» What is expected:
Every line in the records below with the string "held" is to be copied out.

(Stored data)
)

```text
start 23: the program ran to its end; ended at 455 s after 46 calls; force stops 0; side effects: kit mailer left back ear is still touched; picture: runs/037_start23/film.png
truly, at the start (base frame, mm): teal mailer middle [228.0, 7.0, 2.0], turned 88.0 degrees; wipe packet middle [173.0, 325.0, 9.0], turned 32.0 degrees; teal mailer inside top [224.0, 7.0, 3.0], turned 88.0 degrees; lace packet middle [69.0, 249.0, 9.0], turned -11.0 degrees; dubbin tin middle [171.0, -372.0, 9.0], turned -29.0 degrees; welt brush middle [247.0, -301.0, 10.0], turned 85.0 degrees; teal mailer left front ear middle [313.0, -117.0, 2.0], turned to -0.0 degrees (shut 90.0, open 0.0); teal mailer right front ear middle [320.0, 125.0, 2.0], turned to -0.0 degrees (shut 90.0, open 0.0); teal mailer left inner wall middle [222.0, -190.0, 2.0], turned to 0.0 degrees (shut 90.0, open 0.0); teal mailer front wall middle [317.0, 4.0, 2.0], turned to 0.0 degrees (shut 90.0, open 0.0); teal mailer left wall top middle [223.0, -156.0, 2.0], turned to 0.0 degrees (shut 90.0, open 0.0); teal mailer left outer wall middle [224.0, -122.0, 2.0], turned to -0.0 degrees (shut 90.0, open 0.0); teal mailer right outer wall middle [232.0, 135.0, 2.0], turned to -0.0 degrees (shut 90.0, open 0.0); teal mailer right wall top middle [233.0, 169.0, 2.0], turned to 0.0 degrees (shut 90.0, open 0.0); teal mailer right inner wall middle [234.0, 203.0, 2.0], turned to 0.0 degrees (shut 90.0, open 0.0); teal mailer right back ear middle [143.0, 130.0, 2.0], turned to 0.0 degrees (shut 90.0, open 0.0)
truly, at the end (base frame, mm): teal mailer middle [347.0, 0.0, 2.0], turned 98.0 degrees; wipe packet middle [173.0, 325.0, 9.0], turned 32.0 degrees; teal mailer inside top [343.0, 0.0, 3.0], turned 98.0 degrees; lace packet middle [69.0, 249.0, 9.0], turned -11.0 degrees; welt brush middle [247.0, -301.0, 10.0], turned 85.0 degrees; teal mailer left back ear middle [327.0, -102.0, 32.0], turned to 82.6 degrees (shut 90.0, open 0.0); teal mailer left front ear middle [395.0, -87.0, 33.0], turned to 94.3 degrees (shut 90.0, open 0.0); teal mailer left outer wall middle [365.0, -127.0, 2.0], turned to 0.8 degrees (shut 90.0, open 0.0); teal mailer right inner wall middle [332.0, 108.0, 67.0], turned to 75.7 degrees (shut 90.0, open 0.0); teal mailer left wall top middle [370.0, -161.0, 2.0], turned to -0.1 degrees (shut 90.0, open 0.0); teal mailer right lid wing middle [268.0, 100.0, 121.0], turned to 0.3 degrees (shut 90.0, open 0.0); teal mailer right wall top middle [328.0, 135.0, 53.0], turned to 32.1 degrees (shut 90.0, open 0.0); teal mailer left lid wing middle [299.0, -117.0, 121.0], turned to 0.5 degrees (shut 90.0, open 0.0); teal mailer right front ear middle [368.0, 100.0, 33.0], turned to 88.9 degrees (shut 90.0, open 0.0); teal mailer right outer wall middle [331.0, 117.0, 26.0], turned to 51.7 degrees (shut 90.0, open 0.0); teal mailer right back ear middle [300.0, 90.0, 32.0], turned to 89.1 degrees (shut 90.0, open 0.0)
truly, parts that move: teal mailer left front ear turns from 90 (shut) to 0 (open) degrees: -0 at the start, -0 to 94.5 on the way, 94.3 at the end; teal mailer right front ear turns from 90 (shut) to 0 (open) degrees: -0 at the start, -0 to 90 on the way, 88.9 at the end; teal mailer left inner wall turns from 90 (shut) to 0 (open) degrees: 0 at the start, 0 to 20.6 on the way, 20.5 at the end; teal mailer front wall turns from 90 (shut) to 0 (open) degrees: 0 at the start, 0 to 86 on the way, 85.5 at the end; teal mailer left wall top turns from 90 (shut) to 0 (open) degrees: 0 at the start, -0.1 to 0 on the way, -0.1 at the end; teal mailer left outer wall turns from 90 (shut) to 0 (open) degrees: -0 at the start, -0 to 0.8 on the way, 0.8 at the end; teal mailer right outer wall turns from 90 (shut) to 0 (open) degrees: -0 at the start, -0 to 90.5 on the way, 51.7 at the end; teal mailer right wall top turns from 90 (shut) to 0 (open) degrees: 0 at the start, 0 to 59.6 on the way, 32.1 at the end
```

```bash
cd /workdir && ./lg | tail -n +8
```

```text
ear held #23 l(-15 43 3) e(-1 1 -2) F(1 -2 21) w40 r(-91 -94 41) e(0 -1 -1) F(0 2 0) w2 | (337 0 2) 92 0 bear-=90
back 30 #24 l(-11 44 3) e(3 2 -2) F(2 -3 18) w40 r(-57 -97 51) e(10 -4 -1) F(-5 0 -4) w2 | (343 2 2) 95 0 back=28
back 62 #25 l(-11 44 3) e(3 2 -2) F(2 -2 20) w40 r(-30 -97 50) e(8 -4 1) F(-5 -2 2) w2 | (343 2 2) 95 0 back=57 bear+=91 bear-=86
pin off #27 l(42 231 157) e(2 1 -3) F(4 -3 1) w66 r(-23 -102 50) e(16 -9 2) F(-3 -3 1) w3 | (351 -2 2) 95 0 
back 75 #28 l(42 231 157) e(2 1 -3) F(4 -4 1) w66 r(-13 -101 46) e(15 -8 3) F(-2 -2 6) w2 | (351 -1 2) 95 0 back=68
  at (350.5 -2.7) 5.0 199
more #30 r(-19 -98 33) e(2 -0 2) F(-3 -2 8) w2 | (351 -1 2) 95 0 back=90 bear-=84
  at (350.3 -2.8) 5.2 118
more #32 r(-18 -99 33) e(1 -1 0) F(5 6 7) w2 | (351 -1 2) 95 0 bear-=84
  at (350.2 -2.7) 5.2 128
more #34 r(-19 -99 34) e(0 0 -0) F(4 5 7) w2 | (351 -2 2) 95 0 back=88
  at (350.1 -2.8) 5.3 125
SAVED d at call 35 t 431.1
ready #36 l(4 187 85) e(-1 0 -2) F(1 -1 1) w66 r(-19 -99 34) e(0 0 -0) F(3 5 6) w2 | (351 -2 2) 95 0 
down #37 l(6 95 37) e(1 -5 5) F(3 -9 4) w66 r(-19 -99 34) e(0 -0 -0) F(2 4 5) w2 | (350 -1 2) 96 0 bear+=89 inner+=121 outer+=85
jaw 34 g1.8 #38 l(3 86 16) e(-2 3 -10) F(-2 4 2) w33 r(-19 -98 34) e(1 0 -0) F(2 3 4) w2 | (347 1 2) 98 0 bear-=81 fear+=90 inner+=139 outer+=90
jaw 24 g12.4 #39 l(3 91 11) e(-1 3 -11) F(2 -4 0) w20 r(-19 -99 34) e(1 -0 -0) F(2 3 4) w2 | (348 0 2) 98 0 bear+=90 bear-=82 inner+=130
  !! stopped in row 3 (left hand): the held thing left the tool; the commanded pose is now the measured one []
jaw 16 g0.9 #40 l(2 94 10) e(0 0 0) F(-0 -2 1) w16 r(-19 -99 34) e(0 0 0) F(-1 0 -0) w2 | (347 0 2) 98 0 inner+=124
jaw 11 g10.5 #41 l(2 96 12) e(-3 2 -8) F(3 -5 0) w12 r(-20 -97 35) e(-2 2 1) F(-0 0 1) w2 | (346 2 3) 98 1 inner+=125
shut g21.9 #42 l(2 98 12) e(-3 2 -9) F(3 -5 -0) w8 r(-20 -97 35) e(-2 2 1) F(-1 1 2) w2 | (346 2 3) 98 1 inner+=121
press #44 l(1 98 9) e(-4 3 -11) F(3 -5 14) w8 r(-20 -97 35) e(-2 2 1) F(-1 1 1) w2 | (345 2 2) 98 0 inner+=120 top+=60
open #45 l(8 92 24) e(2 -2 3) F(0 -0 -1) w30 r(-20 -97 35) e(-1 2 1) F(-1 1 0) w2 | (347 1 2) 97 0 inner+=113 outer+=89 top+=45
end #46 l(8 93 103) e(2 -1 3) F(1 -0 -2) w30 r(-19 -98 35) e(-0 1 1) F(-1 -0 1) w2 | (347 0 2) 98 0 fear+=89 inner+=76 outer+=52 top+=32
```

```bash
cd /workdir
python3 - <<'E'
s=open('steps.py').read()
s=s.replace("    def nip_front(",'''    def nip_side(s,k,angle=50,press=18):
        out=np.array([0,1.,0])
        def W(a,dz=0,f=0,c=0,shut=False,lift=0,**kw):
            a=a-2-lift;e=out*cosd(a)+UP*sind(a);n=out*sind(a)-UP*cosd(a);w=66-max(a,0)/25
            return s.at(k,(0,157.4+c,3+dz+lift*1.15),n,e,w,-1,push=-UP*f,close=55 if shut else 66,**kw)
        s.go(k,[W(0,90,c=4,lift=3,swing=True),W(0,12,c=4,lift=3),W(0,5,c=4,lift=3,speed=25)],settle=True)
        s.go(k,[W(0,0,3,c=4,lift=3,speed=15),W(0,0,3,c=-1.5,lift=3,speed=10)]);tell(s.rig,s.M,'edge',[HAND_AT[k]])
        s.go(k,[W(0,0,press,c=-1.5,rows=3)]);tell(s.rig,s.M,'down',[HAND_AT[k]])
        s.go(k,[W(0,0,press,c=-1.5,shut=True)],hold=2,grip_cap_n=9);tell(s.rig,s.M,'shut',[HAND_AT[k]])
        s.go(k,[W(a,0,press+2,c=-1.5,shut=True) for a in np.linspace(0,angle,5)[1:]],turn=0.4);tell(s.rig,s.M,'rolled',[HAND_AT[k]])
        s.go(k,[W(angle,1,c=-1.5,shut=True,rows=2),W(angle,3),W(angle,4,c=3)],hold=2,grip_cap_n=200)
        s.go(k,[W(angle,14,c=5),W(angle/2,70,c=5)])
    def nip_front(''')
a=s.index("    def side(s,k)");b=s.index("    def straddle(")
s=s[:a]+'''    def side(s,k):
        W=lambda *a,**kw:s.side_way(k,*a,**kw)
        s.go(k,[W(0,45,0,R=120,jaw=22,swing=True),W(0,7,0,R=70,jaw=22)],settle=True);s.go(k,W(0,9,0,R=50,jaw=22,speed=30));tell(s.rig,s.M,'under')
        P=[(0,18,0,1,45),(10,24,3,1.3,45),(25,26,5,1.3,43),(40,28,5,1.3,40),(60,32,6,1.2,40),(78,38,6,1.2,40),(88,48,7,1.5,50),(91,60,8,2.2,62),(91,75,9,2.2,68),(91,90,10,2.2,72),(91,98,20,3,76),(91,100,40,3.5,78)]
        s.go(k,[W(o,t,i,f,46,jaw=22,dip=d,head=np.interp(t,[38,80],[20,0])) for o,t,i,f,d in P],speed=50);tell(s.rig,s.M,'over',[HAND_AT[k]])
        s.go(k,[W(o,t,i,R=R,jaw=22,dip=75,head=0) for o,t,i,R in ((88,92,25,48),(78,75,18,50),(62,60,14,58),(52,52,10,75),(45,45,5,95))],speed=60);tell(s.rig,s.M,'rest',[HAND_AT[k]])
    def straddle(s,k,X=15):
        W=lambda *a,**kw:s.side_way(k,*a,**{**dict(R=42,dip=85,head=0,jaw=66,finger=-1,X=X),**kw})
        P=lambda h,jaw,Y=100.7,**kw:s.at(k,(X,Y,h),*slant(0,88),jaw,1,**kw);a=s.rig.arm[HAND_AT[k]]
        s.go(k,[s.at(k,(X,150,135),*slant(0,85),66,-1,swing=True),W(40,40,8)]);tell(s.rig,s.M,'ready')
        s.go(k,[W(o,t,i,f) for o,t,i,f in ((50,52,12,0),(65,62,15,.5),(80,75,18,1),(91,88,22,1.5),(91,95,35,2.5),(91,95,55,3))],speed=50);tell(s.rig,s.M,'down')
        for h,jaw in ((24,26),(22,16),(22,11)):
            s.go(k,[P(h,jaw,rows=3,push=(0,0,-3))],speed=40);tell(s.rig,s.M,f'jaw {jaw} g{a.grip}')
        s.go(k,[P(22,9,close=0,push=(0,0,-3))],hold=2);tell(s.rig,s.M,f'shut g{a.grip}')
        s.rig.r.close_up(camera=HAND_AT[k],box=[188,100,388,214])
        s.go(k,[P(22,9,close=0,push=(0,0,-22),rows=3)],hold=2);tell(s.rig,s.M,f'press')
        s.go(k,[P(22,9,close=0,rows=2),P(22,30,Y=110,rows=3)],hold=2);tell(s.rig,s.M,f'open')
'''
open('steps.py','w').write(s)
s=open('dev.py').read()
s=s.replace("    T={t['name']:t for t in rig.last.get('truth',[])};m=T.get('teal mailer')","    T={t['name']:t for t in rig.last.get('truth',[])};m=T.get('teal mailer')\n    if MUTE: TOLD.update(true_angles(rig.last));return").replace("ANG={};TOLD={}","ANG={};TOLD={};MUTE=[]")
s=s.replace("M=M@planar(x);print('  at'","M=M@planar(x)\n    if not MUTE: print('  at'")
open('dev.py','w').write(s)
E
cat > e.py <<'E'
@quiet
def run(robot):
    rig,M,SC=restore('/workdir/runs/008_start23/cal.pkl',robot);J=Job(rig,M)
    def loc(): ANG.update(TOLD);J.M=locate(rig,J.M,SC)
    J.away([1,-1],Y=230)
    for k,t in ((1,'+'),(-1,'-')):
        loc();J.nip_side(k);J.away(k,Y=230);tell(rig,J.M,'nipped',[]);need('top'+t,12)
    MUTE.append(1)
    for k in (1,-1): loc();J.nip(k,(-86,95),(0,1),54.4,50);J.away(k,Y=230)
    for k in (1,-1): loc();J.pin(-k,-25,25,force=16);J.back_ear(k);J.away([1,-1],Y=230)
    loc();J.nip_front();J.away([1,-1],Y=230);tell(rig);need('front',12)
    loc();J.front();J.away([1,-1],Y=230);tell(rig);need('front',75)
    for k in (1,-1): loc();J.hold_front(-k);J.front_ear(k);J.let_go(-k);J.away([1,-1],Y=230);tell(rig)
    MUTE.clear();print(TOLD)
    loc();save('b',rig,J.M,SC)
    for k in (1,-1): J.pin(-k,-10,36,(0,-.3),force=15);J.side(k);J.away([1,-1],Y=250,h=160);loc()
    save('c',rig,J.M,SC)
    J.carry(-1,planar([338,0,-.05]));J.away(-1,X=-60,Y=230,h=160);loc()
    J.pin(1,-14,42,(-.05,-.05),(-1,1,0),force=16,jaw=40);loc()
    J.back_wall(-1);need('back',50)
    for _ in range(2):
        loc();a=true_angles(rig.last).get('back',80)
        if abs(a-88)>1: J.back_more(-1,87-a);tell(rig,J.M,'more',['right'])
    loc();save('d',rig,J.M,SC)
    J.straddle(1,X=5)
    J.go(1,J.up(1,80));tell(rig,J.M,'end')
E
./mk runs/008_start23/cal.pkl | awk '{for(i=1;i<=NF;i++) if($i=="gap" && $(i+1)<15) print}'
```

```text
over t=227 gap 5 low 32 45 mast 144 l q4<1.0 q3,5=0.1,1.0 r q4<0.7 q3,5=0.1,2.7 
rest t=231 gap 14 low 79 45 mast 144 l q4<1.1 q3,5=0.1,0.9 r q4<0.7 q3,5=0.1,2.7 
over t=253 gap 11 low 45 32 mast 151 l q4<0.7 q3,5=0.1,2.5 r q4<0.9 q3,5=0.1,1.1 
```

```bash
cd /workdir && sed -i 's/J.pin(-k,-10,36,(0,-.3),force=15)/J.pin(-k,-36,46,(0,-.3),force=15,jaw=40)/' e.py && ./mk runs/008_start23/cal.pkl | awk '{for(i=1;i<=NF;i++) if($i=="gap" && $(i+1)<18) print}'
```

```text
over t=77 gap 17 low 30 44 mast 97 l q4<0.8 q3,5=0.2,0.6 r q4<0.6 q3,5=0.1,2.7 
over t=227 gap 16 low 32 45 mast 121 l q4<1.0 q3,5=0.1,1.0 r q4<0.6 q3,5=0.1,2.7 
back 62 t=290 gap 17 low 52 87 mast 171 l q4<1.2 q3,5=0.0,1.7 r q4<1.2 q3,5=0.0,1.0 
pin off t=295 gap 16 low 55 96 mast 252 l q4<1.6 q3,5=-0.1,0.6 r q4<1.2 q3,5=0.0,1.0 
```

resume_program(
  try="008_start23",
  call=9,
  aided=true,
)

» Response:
ear held #23 l(-15 43 3) e(-1 1 -2) F(1 -2 21) w40 r(-91 -94 41) e(0 -1 -1) F(0 2 0) w2 | (337 0 2) 92 0 bear-=90
  !! stopped in row 3 (left hand): the held thing left the tool; the commanded pose is now the measured one []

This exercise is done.